The CEO of Royal Dutch Shell, Ben van Beurden makes with the proposed acquisition of the British gas producer BG Group a bold step. The Dutchman, who had the Swiss Peter Voser replaced at the head of Shell last year was aware when he on a Sunday Andrew Gould, the Chairman of BG, called mid-March to propose to him the transaction. The decline in oil prices since the middle of last year the company provides opportunities to buy companies because the ratings are low. On the other hand, exerts the decline in prices also put pressure on the energy companies. The acquisition of BG is a headlong rush.
Long Targeting
Shell wants the British gas producer to take at a price of £ 47 billion (67 billion francs) payment to be made partly in cash and partly in Shell shares. The Board of Directors of the gas company recommends acceptance of the offer. In the proposed transaction, the BG shareholders would receive a share of about 19% to Shell. BG shareholders will receive for each share £ 3.83 in cash and 0.4454 shell-B Securities. This represents a premium of about 50% compared to the BG-share price on Tuesday.
If the assumption is made, would create the world’s second largest oil and gas giant by market capitalization. It is the heaviest transaction in the energy industry for more than ten years. Shell CEO van Beurden, told reporters that the company had already changed always looking for acquisition candidates. BG had already been standing on top of the list. BG is one of the largest producers and distributors of LNG (Liquefied Natural Gas, LNG). Shell is one of the pioneers of LNG. Due to the low ratings from the fallen oil price it is not only a logical but also a compelling transaction, van Beurden said. With the acquisition of Shell can increase the proven oil and gas reserves by 25% and production by 20%. In recent years, the group effort, production and reserves expressed to increase. The company expects the merger (pre-tax) savings of $ 2.5 billion annually. Van Beurden also spoke of it that should be rejected by the collective portfolio investments through 2018 of $ 30 billion. There were among the projects already candidates, but it was decided anything yet.
ungracious Exchange
The transaction represents According to van Beurden a specific concentration of shell on the growth areas of deepwater drilling and natural gas are . In recent years, the company set up, as well as other energy companies, increasingly on natural gas, which can be used in comparison with coal “clean”. Together with BG, Shell would strengthen its position in the market for LNG and among international corporations the distance to the number 2, Exxon Mobil, enlarge. BG holding large and expensive gas projects in Australia, Kazakhstan and East Africa.
In addition, BG is involved in a deepwater project for production of oil off the Brazilian coast. Shell has also been involved in Brazil at deep-sea deposits. The transaction was well little good will among the Shell shareholders. The price of the B shares on the stock market fell by more than 8%. This concerns could be linked to shell too high a price for BG pays. The Group takes on the Cash debt in the amount of $ 20 billion record.
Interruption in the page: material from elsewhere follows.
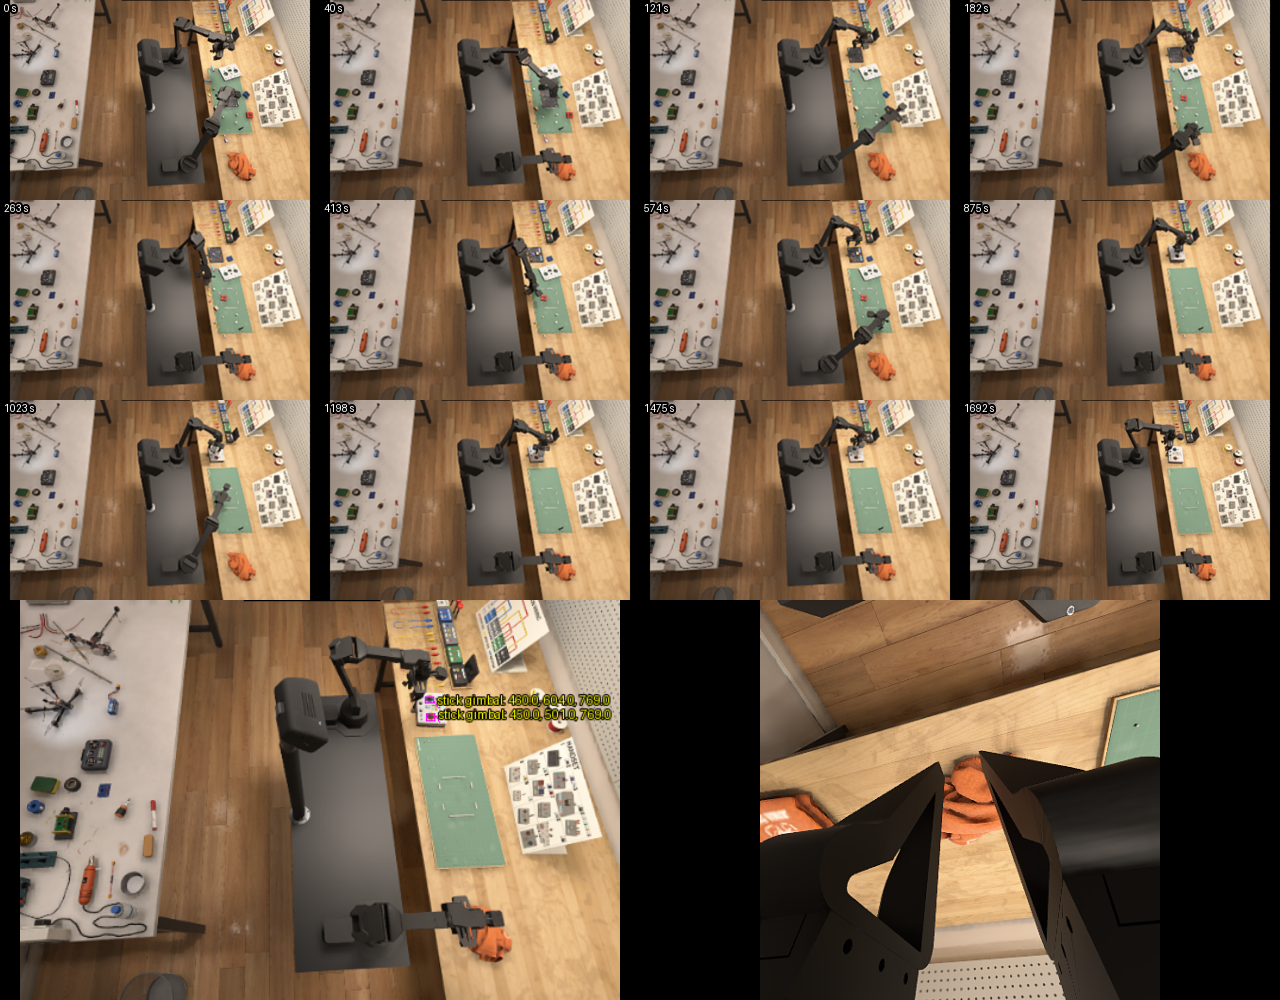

It has also been speculated that potential bidders like Exxon-Mobil to be quenched with a generous offer. Van Beurden however, said that a premium of 50% is customary. From 2016, when the transaction is completed, an increased cash flow should already be observed. The price is also not bet on higher oil note. Moreover, Shell announced a buyback program for the period 2017-2020 of at least $ 25 billion to reassure shareholders. However, the dividend is still the main instrument to distribute profits.
BG with turbulence
BG Group is not to be confused with British Gas. Britain’s third-largest producer of natural gas originated from the privatization of British Gas Group in the 1980s, which was later divided into BG Group as a production unit and in the utility Centrica. Centrica holds the trademark for British Gas in the UK. BG felt the decline in oil prices since the middle of last year, particularly strong.
2014 had the ailing company to report a loss, after he had made allowances of nearly $ 9 billion due to lower prices. Furthermore, it had previously been turmoil in the company’s top: last year lost after only 16 months in office, the previous CEO of the British company, which had to revise earnings estimates downward, his post. In this year, Helge Lund, the former head of the Norwegian group Statoil, for a short time the lead.